SLI 05 du 6 février 1997 Service libre information du PRD (Parti Radical Démocratique)
Opinion
Fonds juifs
HISTOIRES DE GENEROSITE
Christiane Langenberger, Conseillère nationale 6.2.97
Commentaire de la rédaction: L'art de transformer une capitulation en victoire.
Selon Christiane Langenberger, donner de l'argent à ceux qui vous rackettent serait de la générosité!!!
Quant à l'abandon de Delamuraz et à son humilitation, un grand silence. On détourne aussi les yeux sur l'humilitation de la Suisse, avec son président!
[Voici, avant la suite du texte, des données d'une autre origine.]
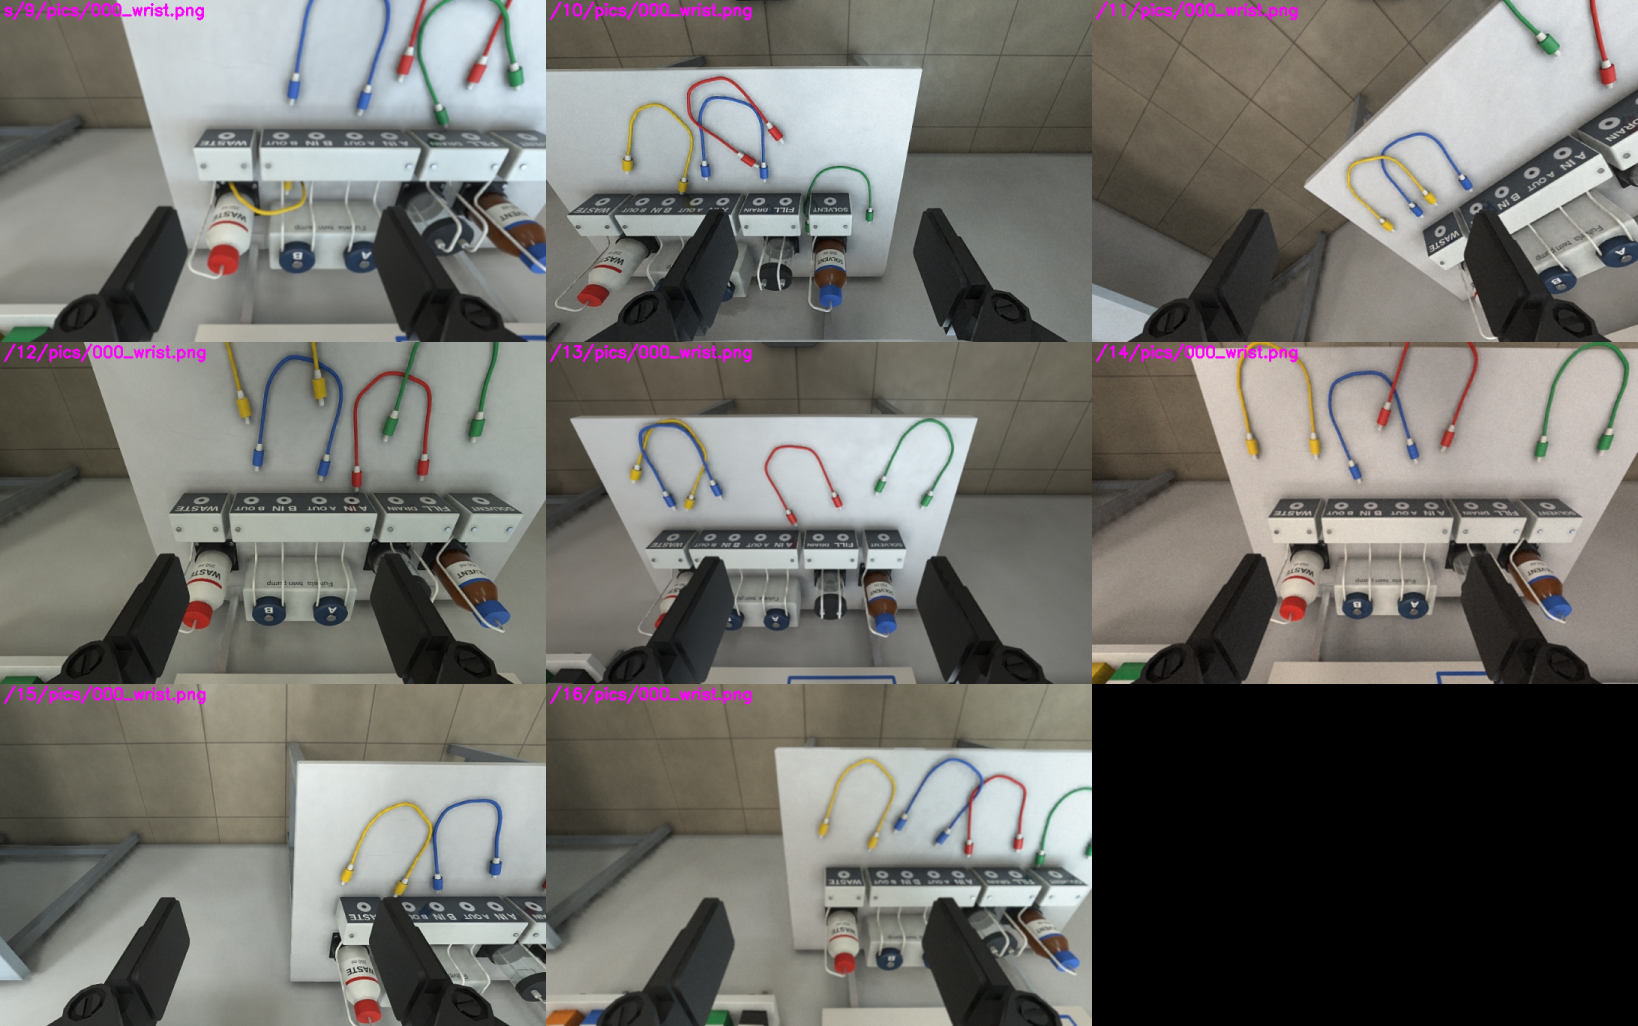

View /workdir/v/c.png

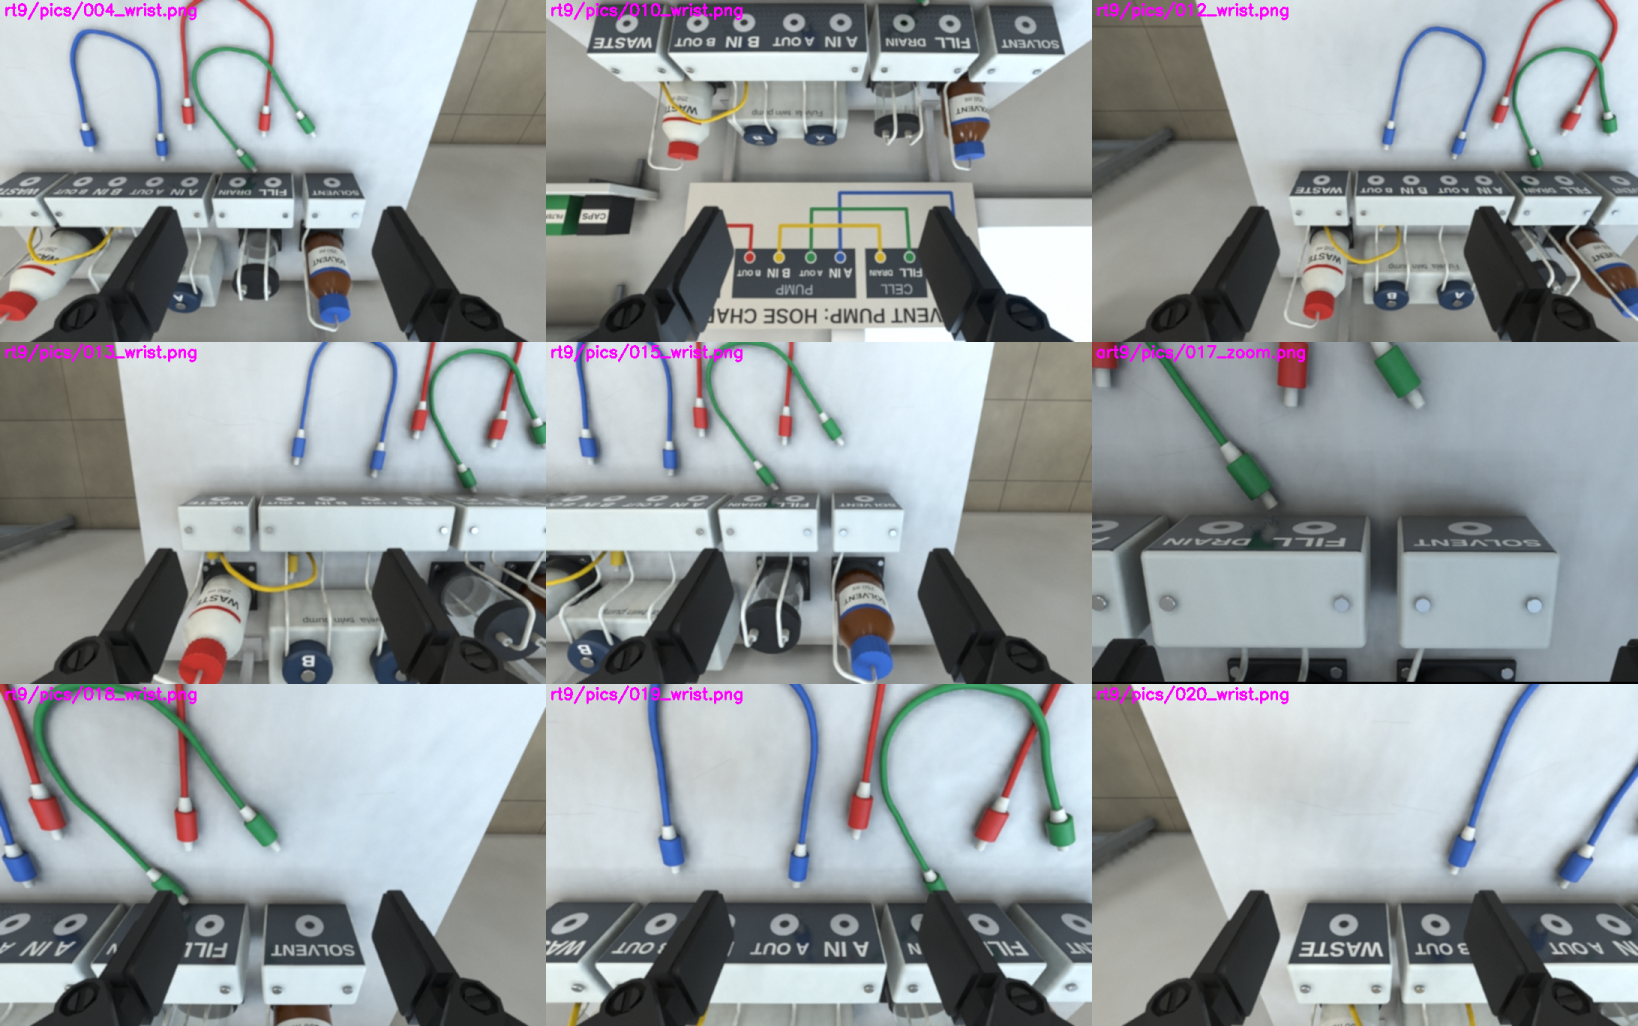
Voilà plusieurs mois que les trois questions des fonds juifs en déshérence, de l'or nazi et de notre politique d'accueil durant la dernière guerre mondiale enveniment notre climat politique et finissent, à force de rebondissements, par donner l'impression que notre Gouvernement gère mal la crise et manque de stratégie d'information digne de ce nom.
Selon un sondage récent, Il semblerait que notre population aimerait enterrer ces histoires du passé au plus vite, tout en souhaitant que notre Gouvernement ne se laisse imposer des décisions politiques par des organismes privés étrangers. Il y a là sujet à réflexion et qui mériterait sans doute une étude approfondie. Mais peut-être est-il bon de mettre d'abord un peu d'ordre dans nos idées.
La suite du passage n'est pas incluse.